Das Bundesverfassungsgericht in Karlsruhe hat am 13. Oktober 2016 die Eilanträge eines breiten Bündnisses von Bürgerinitiativen und der Linkspartei gegen die vorläufige Anwendung des geplanten Handelsabkommens CETA zwischen der EU und Kanada abgelehnt.

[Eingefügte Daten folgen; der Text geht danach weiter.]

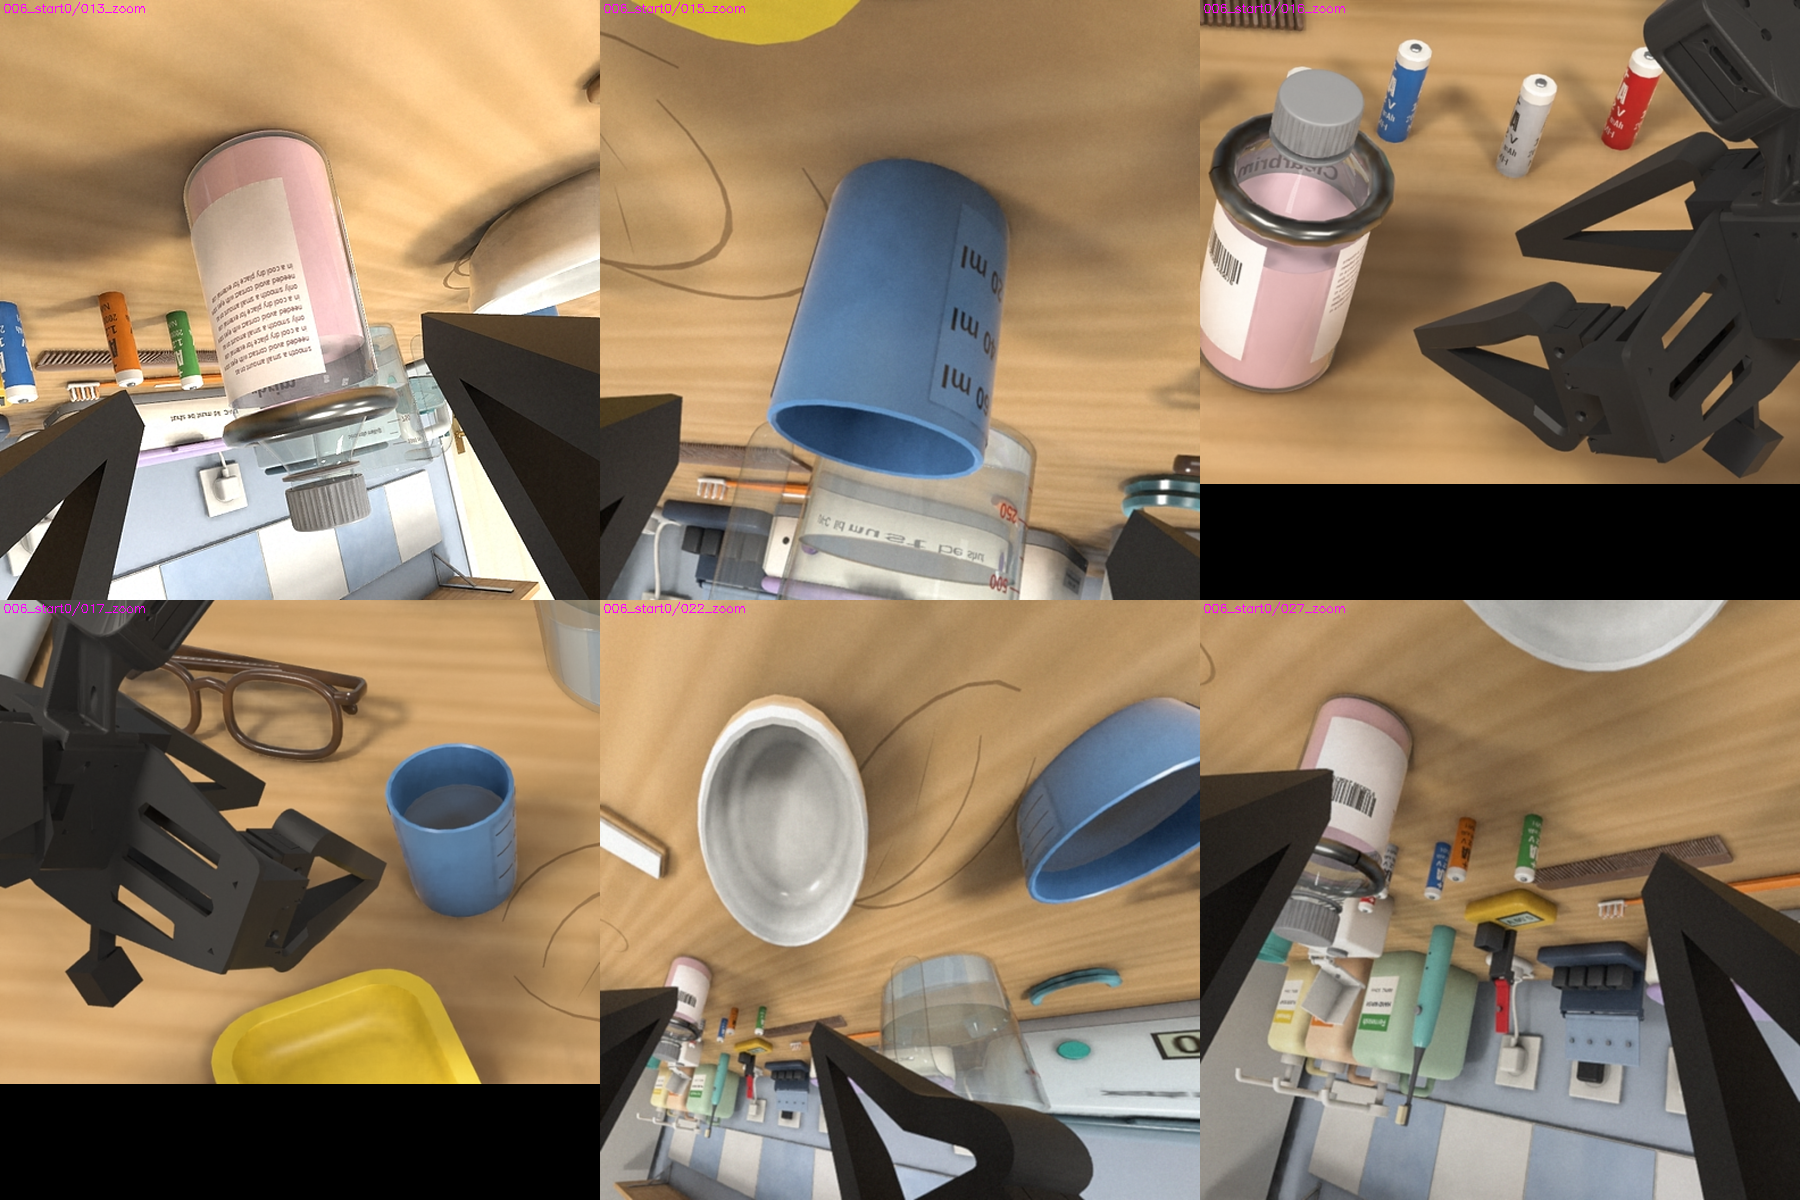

Die Kläger wollten erreichen, dass die Karlsruher Richter die Bundesregierung verpflichten, bei den entscheidenden Abstimmungen im EU-Ministerrat am 18. Oktober mit Nein zu stimmen, da andernfalls das Abkommen Ende des Monats unterzeichnet werden und nach Zustimmung des EU-Parlaments bereits in weiten Teilen in Kraft treten würde. Da CETA aber auch Bestimmungen mit nationalen Bezügen enthält, ist zusätzlich ein parlamentarisches Verfahren in den Mitgliedsstaaten nötig. Erst danach kann CETA endgültig in Kraft treten.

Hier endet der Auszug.